Cross-reference all Facts that they Know
Start asking a few questions for information you would expect them to have. For example, a bank would know your full name, address, details of transactions, and other information. Your CEO would know specific details pertaining to your employment. If the source doesn’t have obvious information on you, then they are very likely to be fake.
Use Email Gateways and Filters
Email gateways are increasingly popular among users and businesses alike. They scan all communications for URLs, signs of malicious content, and obvious signs of social engineering attacks. Emails that fail the test are either quarantined or rejected.
Secure Your Device
It is just as important to secure your devices to prevent social engineering attacks. The basic principles of protecting your device are the same, whether it’s an enterprise system, a personal computer, or a smartphone.
Use Antivirus Software
This piece of advice cannot be stressed enough: your antivirus is your first and last line of defence. Run regular scans on your computer with the antivirus software. Make sure you have enabled automatic updates so that they can install in the background.
Enable Multi-Factor Authentication
MFA applies a second layer of security that requires another piece of identification to confirm that you are who you say you are.
These days, the most common MFA is a fingerprint scan, or a code generated via an authenticator app.
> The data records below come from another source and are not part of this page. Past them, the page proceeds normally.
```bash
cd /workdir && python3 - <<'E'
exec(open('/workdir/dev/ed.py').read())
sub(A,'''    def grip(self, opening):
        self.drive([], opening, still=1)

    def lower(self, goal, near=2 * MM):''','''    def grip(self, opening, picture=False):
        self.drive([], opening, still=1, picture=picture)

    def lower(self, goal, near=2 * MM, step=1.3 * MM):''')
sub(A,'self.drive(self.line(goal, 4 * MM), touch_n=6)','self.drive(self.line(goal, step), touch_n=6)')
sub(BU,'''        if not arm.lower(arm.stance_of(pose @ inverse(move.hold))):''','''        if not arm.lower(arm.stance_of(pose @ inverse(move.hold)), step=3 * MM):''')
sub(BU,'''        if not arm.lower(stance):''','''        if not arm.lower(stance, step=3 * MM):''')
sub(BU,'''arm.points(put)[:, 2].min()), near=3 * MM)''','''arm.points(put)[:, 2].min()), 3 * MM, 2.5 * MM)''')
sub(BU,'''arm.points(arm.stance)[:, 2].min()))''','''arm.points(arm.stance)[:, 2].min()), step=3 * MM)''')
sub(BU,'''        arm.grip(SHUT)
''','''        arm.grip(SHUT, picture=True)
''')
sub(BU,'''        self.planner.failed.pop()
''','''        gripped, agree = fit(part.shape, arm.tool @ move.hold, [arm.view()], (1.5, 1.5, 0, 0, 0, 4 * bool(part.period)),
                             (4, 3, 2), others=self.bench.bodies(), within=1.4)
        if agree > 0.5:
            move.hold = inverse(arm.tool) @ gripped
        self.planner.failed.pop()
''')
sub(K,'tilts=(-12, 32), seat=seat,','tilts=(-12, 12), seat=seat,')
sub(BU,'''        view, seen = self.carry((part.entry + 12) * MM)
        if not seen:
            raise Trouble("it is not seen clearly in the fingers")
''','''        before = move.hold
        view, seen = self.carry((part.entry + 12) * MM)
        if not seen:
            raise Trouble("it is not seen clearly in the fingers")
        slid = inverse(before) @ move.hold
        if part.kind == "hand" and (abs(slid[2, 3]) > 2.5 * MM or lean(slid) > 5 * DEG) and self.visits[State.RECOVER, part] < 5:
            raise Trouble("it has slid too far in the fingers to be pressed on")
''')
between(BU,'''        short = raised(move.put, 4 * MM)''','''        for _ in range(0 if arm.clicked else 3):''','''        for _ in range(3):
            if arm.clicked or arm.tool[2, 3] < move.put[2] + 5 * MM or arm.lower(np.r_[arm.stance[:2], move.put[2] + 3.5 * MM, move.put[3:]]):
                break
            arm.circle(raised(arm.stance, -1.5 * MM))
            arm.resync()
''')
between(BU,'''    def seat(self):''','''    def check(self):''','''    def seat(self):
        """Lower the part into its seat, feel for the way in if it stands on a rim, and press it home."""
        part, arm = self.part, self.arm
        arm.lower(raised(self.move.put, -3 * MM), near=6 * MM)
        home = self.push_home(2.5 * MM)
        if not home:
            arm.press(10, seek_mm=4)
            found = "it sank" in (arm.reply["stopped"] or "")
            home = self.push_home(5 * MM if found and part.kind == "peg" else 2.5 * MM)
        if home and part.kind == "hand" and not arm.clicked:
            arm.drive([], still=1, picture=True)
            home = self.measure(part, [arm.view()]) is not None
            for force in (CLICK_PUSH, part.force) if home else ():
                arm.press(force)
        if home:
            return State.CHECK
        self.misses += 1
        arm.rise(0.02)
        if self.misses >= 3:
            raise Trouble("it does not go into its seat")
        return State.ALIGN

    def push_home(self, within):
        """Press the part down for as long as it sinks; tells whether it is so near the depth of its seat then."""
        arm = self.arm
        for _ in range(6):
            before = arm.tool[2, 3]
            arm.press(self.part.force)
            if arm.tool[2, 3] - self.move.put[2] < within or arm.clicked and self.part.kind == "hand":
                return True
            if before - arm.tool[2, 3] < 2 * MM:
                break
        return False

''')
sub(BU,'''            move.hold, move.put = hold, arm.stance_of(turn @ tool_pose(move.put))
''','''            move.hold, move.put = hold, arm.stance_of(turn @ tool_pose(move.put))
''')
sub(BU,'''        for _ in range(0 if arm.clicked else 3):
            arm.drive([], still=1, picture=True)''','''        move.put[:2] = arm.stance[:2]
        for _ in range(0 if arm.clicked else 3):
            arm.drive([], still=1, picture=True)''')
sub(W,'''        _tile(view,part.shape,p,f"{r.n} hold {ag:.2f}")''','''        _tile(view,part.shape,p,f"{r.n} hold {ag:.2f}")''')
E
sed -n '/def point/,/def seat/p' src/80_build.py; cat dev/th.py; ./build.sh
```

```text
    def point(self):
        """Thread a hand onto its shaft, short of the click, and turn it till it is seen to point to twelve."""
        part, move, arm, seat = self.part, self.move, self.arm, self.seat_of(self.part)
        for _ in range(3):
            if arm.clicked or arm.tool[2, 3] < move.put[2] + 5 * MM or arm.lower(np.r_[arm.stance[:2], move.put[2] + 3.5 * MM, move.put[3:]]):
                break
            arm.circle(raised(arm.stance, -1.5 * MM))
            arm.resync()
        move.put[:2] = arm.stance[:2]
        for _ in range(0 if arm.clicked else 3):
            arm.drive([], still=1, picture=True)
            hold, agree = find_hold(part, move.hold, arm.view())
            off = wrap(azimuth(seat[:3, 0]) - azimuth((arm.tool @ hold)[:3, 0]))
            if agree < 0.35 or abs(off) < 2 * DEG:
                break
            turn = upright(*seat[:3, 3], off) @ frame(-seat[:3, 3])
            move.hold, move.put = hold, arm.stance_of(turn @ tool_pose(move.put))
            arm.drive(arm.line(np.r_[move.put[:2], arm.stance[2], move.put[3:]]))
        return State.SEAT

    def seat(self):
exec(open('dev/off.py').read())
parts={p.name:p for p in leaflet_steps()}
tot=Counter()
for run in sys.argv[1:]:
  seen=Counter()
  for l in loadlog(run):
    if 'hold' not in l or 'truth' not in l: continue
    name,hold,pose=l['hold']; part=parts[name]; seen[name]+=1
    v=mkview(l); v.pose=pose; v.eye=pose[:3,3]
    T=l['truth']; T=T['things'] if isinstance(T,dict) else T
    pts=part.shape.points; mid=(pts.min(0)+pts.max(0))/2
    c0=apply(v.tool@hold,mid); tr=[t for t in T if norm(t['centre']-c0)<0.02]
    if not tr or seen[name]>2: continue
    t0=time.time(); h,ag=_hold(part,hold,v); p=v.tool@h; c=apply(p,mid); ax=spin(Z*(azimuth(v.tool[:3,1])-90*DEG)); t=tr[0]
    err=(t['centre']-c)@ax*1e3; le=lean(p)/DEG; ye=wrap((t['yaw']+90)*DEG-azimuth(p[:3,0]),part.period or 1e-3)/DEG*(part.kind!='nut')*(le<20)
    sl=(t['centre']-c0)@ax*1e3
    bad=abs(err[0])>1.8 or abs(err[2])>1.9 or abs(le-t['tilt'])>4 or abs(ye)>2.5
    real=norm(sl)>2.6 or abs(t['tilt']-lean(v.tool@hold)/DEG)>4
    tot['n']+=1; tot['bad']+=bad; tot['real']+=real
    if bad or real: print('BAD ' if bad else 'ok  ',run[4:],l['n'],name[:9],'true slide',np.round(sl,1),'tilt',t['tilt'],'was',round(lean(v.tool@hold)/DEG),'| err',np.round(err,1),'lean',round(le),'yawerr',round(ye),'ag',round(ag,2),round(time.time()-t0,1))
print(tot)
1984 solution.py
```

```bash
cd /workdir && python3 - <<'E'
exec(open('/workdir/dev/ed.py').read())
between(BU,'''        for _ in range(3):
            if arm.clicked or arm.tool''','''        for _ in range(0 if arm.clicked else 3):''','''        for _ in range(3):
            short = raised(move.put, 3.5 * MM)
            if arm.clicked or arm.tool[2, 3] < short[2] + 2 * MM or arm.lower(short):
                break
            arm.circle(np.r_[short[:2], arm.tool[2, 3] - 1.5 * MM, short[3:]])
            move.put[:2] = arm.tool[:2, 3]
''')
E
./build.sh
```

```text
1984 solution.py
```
Businesses operating in more sensitive industries may go beyond 2FA to include even more elements for authentication that include:
01. Only Visit Websites with SSL Certification
An SSL certificate is relatively affordable and hardly costs $10 for a year – depending on the level of security you’re going for.
02. Never Share the Same Password for Different Accounts
In the event a hacker gets access to the password for your social media account, you don’t want them to use the stolen credentials to break into your other accounts too.
Think About Your Digital Footprint
An effective safeguard against social engineering attacks is to carefully manage your digital footprint and take ownership of all data that belongs to you or your organization. Assess your social media accounts to see if you have accidentally given up too much information.
For example, many banks use your mother’s name for security questions. Did you inadvertently give up this information on social media? If so, you may be vulnerable! We recommend using a private setting on all your social media accounts to prevent bad-faith actors from accessing your personal information.
Cybercriminals are getting smarter by the day and leveraging zero-day attacks that exploit vulnerabilities in outdated software. Threats like this are popping up every other day.